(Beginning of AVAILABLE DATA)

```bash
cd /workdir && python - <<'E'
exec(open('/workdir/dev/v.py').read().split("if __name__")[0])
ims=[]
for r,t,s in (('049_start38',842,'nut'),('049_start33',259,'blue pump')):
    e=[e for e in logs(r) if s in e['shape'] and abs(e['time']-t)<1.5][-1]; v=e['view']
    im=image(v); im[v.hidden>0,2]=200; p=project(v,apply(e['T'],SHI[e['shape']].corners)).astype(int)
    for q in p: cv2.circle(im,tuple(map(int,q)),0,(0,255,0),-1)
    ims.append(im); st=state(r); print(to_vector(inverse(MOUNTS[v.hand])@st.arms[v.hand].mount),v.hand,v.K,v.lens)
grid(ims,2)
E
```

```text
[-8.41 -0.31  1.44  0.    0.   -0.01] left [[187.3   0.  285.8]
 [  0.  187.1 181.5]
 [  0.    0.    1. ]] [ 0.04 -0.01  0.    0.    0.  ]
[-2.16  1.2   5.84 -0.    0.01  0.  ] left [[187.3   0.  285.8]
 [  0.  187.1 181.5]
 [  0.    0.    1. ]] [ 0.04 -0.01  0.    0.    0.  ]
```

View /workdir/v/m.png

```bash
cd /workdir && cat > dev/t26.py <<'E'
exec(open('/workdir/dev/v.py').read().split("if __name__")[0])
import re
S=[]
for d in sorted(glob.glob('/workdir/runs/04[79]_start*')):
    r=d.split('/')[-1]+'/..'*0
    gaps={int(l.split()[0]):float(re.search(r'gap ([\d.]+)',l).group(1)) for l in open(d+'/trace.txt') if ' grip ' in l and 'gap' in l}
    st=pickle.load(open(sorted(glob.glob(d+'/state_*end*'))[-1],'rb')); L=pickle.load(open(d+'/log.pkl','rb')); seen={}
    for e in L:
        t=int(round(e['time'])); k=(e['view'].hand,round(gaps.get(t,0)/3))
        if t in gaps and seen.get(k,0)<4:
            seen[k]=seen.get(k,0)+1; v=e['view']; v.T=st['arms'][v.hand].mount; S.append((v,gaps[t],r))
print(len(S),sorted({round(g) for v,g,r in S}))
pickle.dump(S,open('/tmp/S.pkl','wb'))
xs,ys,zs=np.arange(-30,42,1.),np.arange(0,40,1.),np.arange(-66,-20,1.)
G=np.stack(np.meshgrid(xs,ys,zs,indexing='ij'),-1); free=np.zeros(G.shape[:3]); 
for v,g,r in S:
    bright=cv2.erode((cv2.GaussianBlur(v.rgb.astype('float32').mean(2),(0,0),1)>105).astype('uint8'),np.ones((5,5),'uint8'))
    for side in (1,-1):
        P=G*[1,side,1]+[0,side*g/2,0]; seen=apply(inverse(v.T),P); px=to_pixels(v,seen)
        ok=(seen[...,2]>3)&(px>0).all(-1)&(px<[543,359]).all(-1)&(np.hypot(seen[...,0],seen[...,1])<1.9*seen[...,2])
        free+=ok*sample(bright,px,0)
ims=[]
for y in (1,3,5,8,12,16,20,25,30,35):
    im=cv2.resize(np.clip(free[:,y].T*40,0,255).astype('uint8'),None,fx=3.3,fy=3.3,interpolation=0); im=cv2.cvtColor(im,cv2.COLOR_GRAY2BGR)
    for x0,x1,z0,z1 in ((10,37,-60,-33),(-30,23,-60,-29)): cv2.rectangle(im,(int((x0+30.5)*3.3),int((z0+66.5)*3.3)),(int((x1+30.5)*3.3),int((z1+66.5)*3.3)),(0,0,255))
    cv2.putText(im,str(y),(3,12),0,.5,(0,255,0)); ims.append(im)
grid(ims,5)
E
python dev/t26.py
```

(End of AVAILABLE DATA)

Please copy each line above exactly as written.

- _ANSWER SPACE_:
```bash
cd /workdir && python - <<'E'
exec(open('/workdir/dev/v.py').read().split("if __name__")[0])
ims=[]
for r,t,s in (('049_start38',842,'nut'),('049_start33',259,'blue pump')):
    e=[e for e in logs(r) if s in e['shape'] and abs(e['time']-t)<1.5][-1]; v=e['view']
    im=image(v); im[v.hidden>0,2]=200; p=project(v,apply(e['T'],SHI[e['shape']].corners)).astype(int)
    for q in p: cv2.circle(im,tuple(map(int,q)),0,(0,255,0),-1)
    ims.append(im); st=state(r); print(to_vector(inverse(MOUNTS[v.hand])@st.arms[v.hand].mount),v.hand,v.K,v.lens)
grid(ims,2)
E
```

```text
[-8.41 -0.31  1.44  0.    0.   -0.01] left [[187.3   0.  285.8]
 [  0.  187.1 181.5]
 [  0.    0.    1. ]] [ 0.04 -0.01  0.    0.    0.  ]
[-2.16  1.2   5.84 -0.    0.01  0.  ] left [[187.3   0.  285.8]
 [  0.  187.1 181.5]
 [  0.    0.    1. ]] [ 0.04 -0.01  0.    0.    0.  ]
```

View /workdir/v/m.png

```bash
cd /workdir && cat > dev/t26.py <<'E'
exec(open('/workdir/dev/v.py').read().split("if __name__")[0])
import re
S=[]
for d in sorted(glob.glob('/workdir/runs/04[79]_start*')):
    r=d.split('/')[-1]+'/..'*0
    gaps={int(l.split()[0]):float(re.search(r'gap ([\d.]+)',l).group(1)) for l in open(d+'/trace.txt') if ' grip ' in l and 'gap' in l}
    st=pickle.load(open(sorted(glob.glob(d+'/state_*end*'))[-1],'rb')); L=pickle.load(open(d+'/log.pkl','rb')); seen={}
    for e in L:
        t=int(round(e['time'])); k=(e['view'].hand,round(gaps.get(t,0)/3))
        if t in gaps and seen.get(k,0)<4:
            seen[k]=seen.get(k,0)+1; v=e['view']; v.T=st['arms'][v.hand].mount; S.append((v,gaps[t],r))
print(len(S),sorted({round(g) for v,g,r in S}))
pickle.dump(S,open('/tmp/S.pkl','wb'))
xs,ys,zs=np.arange(-30,42,1.),np.arange(0,40,1.),np.arange(-66,-20,1.)
G=np.stack(np.meshgrid(xs,ys,zs,indexing='ij'),-1); free=np.zeros(G.shape[:3]); 
for v,g,r in S:
    bright=cv2.erode((cv2.GaussianBlur(v.rgb.astype('float32').mean(2),(0,0),1)>105).astype('uint8'),np.ones((5,5),'uint8'))
    for side in (1,-1):
        P=G*[1,side,1]+[0,side*g/2,0]; seen=apply(inverse(v.T),P); px=to_pixels(v,seen)
        ok=(seen[...,2]>3)&(px>0).all(-1)&(px<[543,359]).all(-1)&(np.hypot(seen[...,0],seen[...,1])<1.9*seen[...,2])
        free+=ok*sample(bright,px,0)
ims=[]
for y in (1,3,5,8,12,16,20,25,30,35):
    im=cv2.resize(np.clip(free[:,y].T*40,0,255).astype('uint8'),None,fx=3.3,fy=3.3,interpolation=0); im=cv2.cvtColor(im,cv2.COLOR_GRAY2BGR)
    for x0,x1,z0,z1 in ((10,37,-60,-33),(-30,23,-60,-29)): cv2.rectangle(im,(int((x0+30.5)*3.3),int((z0+66.5)*3.3)),(int((x1+30.5)*3.3),int((z1+66.5)*3.3)),(0,0,255))
    cv2.putText(im,str(y),(3,12),0,.5,(0,255,0)); ims.append(im)
grid(ims,5)
E
python dev/t26.py
```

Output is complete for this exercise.